Pada dasarnya, penyalahgunaan kewenangan mempunyai karakter atau ciri sebagai berikut:
Menyimpang dari tujuan atau maksud dari suatu pemberian kewenangan.
Setiap pemberian kewenangan kepada suatu badan atau kepada pejabat administrasi negara selalu disertai dengan “tujuan dan maksud” atas diberikannya kewenangan tersebut, sehingga penerapan kewenangan tersebut harus sesuai dengan “tujuan dan maksud” diberikannya kewenangan tersebut. Dalam hal penggunaan kewenangan oleh suatu badan atau pejabat administrasi negara tersebut tidak sesuai dengan “tujuan dan maksud” dari pemberian kewenangan, maka pejabat administrasi Negara tersebut telah melakukan penyalahgunaan kewenangan.
Menyimpang dari tujuan atau maksud dalam kaitannya dengan asas legalitas.

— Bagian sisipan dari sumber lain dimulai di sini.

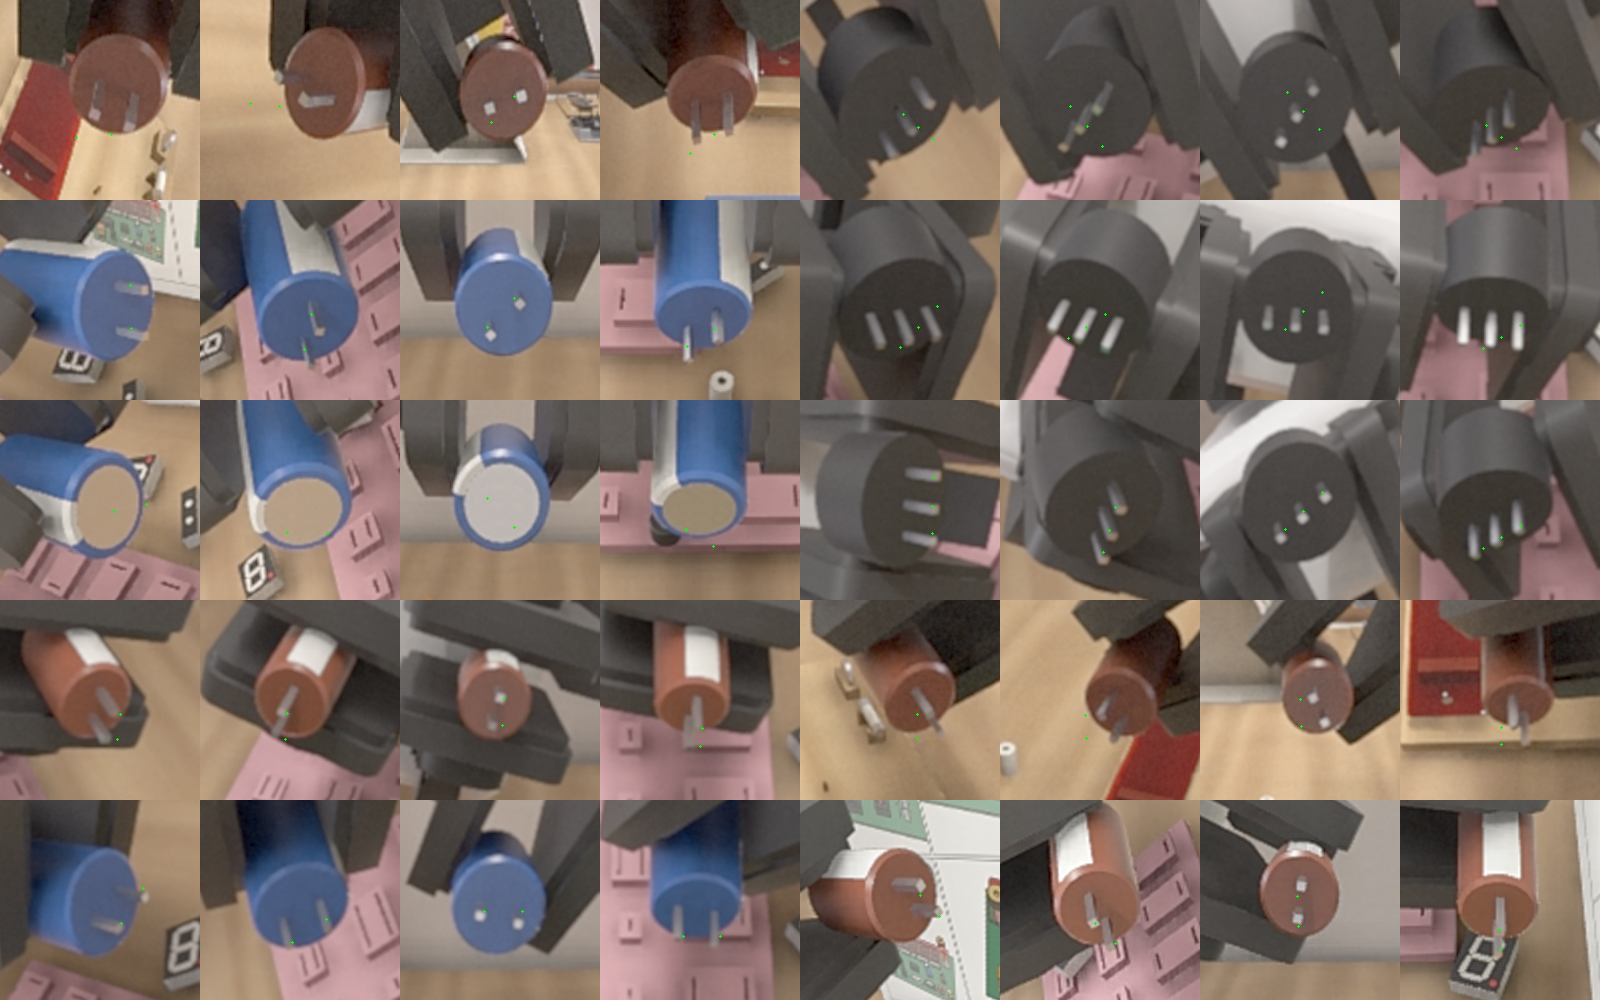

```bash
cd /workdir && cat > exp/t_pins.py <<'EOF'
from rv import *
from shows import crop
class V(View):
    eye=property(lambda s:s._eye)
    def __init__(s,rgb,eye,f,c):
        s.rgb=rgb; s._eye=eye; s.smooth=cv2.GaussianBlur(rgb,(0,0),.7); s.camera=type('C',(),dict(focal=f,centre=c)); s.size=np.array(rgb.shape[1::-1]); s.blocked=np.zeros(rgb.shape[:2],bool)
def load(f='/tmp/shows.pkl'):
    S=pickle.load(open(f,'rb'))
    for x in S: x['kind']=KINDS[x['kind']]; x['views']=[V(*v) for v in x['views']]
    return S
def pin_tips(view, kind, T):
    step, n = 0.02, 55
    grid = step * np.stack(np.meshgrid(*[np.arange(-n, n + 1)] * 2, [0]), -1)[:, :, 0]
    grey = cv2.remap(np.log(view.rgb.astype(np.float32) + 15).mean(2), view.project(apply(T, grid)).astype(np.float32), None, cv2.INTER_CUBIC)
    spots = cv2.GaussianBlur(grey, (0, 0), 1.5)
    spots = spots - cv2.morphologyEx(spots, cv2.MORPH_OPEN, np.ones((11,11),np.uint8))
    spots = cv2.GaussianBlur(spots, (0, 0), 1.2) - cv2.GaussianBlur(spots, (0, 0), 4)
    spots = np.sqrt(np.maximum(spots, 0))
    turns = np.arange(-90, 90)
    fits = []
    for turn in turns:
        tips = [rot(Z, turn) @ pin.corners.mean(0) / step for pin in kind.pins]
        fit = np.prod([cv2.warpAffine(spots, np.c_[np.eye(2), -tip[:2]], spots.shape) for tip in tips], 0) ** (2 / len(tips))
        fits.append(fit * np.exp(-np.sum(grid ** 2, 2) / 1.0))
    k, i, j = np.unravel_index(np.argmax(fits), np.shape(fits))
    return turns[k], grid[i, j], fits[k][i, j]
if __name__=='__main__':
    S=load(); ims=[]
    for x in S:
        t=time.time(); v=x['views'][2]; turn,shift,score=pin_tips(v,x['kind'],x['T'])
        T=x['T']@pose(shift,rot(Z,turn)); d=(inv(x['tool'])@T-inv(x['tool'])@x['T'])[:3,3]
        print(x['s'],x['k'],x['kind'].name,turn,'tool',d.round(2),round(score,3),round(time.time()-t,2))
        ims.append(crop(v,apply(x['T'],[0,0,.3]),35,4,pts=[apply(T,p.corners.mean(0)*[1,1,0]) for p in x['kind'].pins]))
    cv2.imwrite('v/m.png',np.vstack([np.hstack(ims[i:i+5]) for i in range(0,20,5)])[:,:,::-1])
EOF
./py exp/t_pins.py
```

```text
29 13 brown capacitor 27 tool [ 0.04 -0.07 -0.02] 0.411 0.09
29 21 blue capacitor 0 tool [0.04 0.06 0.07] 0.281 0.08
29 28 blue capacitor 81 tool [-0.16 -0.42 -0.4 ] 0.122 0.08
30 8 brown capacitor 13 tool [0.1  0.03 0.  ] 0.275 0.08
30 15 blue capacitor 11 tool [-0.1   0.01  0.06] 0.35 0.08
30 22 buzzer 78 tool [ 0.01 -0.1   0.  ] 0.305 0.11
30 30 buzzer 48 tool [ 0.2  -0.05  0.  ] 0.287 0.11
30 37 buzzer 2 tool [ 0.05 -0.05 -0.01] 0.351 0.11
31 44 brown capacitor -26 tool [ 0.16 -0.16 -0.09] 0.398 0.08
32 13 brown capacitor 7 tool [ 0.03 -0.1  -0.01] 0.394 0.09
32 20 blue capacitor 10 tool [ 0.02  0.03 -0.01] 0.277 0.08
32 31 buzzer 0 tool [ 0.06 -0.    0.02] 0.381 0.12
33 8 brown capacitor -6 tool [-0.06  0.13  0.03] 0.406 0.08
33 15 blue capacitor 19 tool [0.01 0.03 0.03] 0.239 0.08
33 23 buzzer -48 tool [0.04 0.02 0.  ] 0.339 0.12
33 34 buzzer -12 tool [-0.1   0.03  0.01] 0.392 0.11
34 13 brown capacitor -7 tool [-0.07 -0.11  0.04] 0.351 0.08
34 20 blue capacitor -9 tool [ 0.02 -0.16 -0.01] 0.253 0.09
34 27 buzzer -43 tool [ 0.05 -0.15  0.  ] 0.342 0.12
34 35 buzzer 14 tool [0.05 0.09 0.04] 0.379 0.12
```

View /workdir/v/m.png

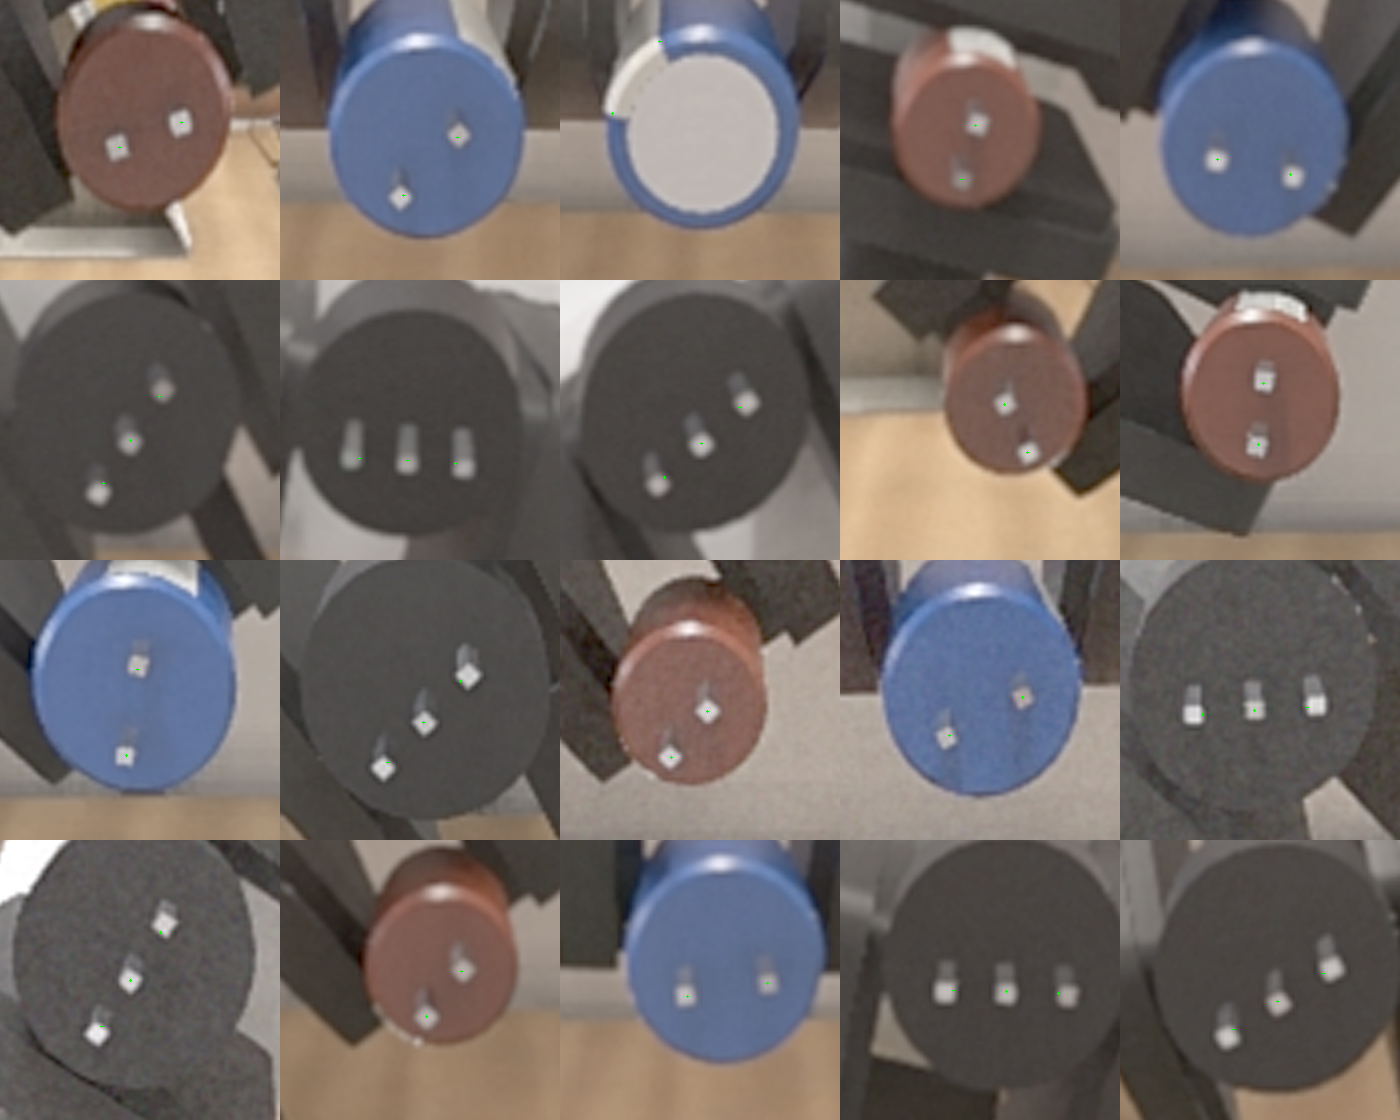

Asas legalitas merupakan salah satu prinsip utama yang dijadikan dasar dalam setiap penyelenggaraan pemerintahan, terutama dalam sisitem hukum kontinental. Pada negara demokrasi tindakan pemerintah harus mendapatkan legitimasi dari rakyat yang secara formal tertuang dalam undang-undang.
Menyimpang dari tujuan atau maksud dalam kaitannya dengan asas-asas umum pemerintahan yang baik.
Asas-Asas Umum penyelenggaraan negara dalam Pasal 3 Undang-Undang Nomor 28 Tahun 1999 Tentang Penyelenggaraan Negara Yang Bersih dan Bebas dari Korupsi, Kolusi dan Nepotisme meliputi, a. Asas kepastian hukum; b. Asas tertib penyelenggaraan Negara; c. Asas kepentingan umum; d. Asas keterbukaan; e. Asas proposionalitas; f. Asas profesionalitas; dan g. Asas akuntabilitas. (Pria sakti/Ketut).